In 1919, Catholic nuns established a boarding school, and a Methodist school was established in 1928. By 1931, there were 3,621 recorded residents in Kalaw, including a sizable European population. These foreigners largely began to sell their property when World War II broke out, and in April 1942, the Japanese occupied Kalaw.

During the Japanese occupation, nearly all the foreigners fled Kalaw, while important buildings were turned into a hospital or army camp. Kalaw was bombed by the allies between March and June 1945, destroying and damaging many buildings.

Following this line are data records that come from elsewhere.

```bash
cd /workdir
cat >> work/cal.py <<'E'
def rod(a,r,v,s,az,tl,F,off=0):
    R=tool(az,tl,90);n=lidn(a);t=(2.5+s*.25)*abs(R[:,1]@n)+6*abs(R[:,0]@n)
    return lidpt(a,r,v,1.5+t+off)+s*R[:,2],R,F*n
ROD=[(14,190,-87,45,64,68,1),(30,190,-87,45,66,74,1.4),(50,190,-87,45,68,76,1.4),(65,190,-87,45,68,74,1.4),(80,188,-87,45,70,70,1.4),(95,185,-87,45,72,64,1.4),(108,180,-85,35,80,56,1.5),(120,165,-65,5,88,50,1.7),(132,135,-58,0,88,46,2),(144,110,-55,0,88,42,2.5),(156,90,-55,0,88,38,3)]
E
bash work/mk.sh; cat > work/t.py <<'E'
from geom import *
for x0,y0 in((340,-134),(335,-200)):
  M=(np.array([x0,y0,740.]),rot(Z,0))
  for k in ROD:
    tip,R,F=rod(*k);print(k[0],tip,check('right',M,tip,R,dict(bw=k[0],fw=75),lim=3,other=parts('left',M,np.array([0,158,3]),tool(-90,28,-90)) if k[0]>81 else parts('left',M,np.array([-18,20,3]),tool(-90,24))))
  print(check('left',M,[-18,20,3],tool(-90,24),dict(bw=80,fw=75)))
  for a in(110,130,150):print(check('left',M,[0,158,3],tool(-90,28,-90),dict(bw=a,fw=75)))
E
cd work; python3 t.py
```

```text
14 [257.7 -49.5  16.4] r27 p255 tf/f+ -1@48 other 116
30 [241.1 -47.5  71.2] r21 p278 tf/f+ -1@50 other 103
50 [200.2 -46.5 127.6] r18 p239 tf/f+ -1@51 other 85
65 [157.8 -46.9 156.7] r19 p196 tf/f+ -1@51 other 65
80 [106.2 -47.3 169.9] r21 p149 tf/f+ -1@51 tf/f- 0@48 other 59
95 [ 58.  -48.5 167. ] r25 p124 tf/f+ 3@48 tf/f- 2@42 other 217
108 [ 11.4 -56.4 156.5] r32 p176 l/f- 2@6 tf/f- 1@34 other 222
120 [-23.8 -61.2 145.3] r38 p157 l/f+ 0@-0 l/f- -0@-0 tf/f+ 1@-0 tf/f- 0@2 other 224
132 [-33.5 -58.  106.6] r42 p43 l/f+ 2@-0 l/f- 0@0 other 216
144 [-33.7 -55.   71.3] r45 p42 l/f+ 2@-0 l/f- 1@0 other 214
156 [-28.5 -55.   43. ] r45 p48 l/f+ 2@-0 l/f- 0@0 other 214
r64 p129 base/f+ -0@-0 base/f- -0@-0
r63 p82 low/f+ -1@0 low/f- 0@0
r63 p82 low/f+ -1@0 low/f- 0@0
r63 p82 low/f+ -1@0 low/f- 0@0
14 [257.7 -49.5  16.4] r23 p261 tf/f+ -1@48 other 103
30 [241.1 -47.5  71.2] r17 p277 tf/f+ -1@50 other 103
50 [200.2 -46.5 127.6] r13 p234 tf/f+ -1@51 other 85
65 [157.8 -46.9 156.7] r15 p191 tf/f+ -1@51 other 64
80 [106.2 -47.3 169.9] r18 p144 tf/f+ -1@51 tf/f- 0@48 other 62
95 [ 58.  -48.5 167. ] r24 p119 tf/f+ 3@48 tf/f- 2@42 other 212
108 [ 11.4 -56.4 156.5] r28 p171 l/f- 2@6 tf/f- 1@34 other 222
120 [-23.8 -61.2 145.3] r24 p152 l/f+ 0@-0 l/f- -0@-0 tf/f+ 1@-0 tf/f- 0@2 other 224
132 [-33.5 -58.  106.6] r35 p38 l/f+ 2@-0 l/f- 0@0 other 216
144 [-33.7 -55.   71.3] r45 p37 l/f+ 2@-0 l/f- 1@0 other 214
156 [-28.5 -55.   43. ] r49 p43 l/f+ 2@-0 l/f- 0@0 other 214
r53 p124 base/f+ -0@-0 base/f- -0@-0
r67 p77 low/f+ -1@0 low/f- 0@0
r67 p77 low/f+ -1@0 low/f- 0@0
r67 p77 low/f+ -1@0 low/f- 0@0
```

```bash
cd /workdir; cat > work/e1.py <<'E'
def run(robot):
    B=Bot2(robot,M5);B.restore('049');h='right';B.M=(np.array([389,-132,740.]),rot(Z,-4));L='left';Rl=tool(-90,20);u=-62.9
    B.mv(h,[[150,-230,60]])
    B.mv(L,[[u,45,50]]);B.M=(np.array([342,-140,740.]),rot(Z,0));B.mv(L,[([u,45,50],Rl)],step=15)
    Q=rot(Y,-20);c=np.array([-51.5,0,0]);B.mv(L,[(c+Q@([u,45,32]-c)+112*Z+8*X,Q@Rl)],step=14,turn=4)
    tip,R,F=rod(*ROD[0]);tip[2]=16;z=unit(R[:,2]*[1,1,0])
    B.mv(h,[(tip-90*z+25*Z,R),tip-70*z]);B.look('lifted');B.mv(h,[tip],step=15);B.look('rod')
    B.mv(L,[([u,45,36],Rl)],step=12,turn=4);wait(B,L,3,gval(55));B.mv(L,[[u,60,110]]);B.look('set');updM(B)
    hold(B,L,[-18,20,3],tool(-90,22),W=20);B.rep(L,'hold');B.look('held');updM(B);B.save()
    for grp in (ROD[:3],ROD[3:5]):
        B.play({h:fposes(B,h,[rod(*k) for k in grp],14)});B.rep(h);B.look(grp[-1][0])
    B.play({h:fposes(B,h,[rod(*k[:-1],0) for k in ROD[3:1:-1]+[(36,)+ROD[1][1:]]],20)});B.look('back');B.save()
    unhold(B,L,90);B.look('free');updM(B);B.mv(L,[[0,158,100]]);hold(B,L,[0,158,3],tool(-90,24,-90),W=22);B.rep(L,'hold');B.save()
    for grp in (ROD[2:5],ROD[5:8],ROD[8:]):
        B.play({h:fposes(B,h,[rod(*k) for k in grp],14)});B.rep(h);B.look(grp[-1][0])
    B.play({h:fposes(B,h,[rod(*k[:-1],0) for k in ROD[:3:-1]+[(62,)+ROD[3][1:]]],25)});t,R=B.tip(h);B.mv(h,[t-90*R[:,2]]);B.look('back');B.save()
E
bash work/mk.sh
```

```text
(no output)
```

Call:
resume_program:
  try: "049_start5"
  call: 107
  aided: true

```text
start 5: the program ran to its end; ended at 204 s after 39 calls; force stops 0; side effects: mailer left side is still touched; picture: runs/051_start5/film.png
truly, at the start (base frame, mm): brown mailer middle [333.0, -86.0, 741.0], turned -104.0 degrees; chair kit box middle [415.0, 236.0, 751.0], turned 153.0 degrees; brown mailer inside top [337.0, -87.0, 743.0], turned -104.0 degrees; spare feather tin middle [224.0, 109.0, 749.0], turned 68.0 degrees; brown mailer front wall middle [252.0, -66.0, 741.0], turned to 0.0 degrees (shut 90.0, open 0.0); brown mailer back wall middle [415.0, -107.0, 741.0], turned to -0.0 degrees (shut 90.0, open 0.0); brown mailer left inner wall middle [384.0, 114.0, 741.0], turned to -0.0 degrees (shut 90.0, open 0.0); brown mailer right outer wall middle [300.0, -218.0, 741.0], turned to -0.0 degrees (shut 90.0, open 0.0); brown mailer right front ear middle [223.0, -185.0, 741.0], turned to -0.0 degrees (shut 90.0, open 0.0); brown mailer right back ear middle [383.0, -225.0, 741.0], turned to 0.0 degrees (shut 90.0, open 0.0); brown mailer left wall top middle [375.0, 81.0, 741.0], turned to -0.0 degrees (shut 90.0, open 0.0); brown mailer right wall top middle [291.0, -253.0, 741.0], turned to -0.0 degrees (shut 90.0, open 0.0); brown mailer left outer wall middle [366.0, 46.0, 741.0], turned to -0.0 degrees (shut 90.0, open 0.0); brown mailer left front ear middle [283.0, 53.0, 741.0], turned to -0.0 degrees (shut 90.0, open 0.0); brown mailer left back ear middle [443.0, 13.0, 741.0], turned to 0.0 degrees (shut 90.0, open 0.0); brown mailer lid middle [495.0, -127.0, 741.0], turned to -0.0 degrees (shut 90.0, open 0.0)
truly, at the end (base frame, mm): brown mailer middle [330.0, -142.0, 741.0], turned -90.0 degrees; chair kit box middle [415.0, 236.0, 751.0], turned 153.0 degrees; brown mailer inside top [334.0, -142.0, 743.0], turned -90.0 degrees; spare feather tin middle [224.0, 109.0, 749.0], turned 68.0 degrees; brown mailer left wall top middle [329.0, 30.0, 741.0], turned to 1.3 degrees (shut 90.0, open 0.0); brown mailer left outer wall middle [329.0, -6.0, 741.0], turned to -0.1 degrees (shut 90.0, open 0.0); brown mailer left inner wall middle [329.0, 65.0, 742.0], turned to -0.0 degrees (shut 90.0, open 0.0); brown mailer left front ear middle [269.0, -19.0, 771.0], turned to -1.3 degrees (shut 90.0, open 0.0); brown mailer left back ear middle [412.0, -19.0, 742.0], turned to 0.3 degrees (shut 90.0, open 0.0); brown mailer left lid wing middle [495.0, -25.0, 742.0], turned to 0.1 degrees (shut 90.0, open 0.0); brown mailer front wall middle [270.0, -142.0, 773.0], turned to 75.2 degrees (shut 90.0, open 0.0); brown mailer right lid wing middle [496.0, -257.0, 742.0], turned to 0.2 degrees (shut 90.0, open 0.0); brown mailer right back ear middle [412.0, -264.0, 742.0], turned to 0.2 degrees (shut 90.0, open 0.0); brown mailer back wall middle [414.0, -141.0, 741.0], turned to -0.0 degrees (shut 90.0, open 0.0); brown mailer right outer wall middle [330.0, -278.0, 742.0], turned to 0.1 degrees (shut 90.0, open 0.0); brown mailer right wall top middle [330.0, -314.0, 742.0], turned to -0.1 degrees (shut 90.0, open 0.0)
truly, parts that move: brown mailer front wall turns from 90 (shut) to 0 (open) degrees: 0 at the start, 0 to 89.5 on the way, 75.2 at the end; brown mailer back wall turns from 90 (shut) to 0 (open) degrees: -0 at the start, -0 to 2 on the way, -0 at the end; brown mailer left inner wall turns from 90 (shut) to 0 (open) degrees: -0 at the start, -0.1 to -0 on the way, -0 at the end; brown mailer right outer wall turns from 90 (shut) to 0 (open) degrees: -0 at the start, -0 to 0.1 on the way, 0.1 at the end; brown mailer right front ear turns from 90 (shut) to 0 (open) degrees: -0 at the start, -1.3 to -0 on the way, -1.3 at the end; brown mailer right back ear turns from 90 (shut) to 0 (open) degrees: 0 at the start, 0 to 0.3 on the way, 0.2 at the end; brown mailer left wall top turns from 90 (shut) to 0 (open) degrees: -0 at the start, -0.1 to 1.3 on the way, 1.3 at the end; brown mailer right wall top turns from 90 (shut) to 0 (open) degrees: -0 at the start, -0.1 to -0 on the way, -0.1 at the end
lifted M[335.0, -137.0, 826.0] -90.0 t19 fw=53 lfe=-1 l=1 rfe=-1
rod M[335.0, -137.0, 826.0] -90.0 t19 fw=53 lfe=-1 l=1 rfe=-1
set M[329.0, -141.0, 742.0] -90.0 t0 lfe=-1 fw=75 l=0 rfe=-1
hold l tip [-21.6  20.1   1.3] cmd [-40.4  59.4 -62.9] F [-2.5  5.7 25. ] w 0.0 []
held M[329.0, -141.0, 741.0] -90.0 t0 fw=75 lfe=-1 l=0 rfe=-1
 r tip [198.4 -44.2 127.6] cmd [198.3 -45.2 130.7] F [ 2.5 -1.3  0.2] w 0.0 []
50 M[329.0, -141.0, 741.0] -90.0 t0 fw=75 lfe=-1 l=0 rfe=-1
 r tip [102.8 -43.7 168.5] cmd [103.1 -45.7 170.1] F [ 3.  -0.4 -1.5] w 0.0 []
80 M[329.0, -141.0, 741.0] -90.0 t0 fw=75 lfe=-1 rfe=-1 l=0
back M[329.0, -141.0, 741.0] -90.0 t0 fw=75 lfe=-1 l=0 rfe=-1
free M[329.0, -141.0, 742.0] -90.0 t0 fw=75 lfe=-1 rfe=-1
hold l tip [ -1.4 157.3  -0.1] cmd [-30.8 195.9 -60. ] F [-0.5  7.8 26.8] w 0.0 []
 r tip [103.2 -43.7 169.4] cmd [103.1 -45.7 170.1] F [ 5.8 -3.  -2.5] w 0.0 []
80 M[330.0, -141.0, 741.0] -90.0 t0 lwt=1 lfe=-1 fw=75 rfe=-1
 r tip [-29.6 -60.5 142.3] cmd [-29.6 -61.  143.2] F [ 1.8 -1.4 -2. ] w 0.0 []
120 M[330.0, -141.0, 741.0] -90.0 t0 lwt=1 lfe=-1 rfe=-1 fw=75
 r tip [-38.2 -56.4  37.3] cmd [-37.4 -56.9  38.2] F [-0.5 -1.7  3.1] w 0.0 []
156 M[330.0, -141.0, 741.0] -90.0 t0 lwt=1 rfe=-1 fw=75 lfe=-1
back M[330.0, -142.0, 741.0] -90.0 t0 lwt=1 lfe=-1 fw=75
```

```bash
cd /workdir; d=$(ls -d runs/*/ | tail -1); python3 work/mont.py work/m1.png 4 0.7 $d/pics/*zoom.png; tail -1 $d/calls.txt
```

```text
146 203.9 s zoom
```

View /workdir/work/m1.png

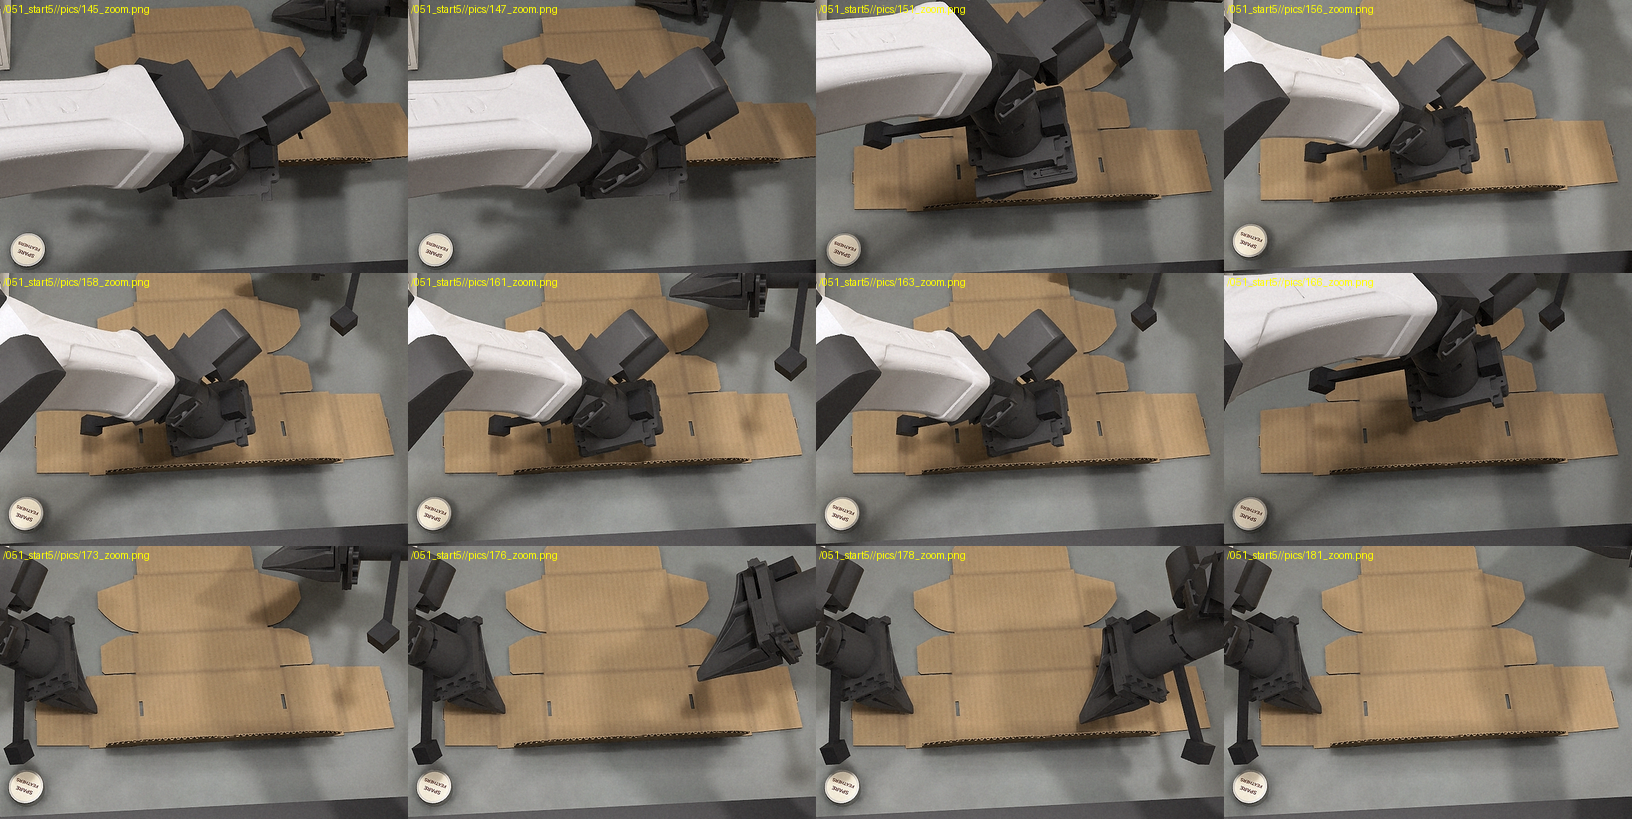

Following the war, most foreigners did not return, or left following Burma's independence in 1948. After the 1962 Burmese coup d'état, the church schools were nationalized, and some commercial property was confiscated. The military would go on to established a "Command & General Staff College" in Kalaw.

With the introduction of the 28 day tourist visa, Kalaw experienced a significant increase in tourism that grew faster after the 2011 transition to an elected government, with domestic tourism increasing as well.